SWP raporunda “nitelik değil, tarikat ve siyasi parti üyeliğinin” şekillendirdiği, bürokrasideki derin “yetenek” sorununa dikkat çekilerek “Atamalar genellikle niteliklere göre değil, Erdoğan ve ailesine yakınlık gibi faktörlerle şekilleniyor” denild
Berlin merkezli Bilim ve Politika Vakfı’nın (SWP) Dr. Sinem Adar ve Dr. Günter Seufert tarafından hazırlanan “İki Buçuk Yıl Sonra Türkiye’nin Cumhurbaşkanlığı Sistemi, Kurumlara ve Politikaya Genel Bir Bakış” başlıklı raporuna göre, yeni sistem Türkiye’de büyük yıkıma neden oldu.
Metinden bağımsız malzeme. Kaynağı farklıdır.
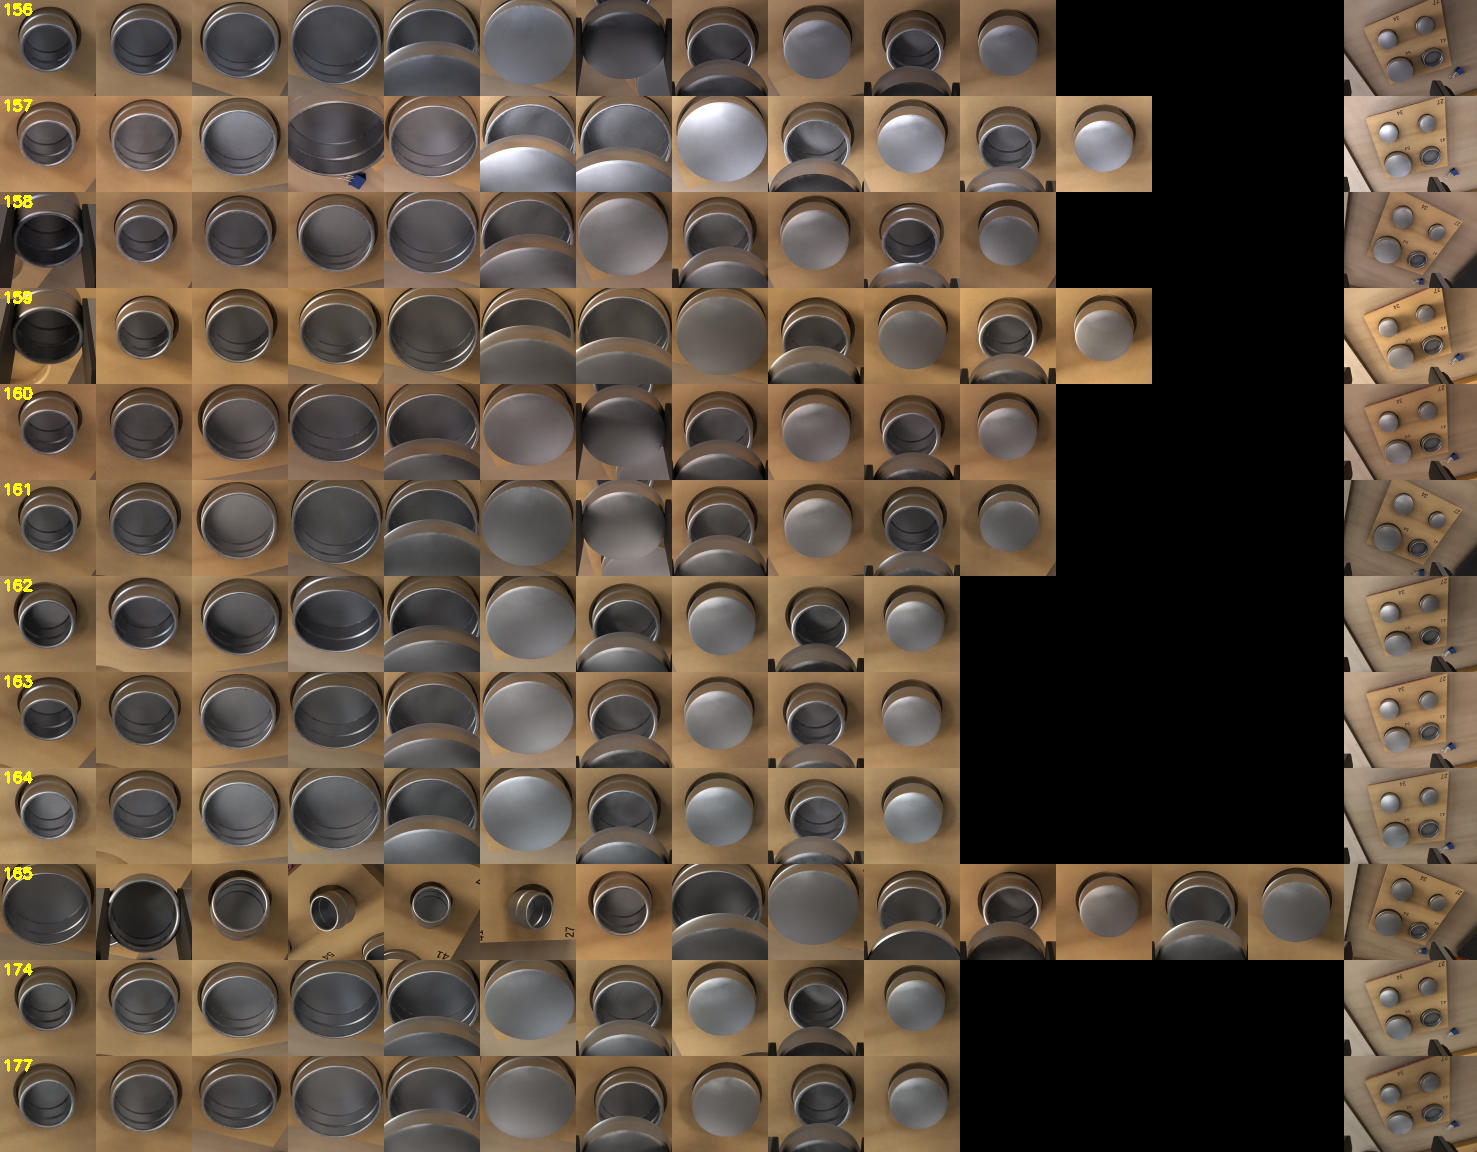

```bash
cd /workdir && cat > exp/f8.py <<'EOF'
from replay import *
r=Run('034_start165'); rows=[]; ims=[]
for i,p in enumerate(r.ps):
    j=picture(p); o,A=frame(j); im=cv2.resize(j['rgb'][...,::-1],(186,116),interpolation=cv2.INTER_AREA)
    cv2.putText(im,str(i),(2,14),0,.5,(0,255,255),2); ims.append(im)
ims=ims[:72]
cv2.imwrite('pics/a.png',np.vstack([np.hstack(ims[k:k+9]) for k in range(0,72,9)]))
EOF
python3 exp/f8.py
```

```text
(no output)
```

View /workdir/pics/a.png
Rapora göre yürütme yetkisinin tek elde toplanması, parlamento, yerel yönetimler gibi “seçilmiş” organların yanı sıra, bürokrasi ve yargıyı da zayıflattı.
Rapora göre, Cumhurbaşkanı Recep Tayyip Erdoğan, bürokrasi ve yargıya derinlemesine müdahale eden, orduyu kontrol altına alabilen bu yeni sistem aracılığıyla kurumsal olarak iktidarını güvence altına almaya çalıştı. Erdoğan’ın, ülkenin yönetim biçimini değiştirirkenki temel motivasyonunun, “laik Kemalist ideolojiyi bastırmak ve ülke nüfusunun tamamına muhafazakâr bir korse giydirmek” olduğunun vurgulandığı rapora göre bu girişim, “Toplumun laik kesimleri üzerindeki büyük devlet baskısına rağmen başarısızlıkla sonuçlandı.”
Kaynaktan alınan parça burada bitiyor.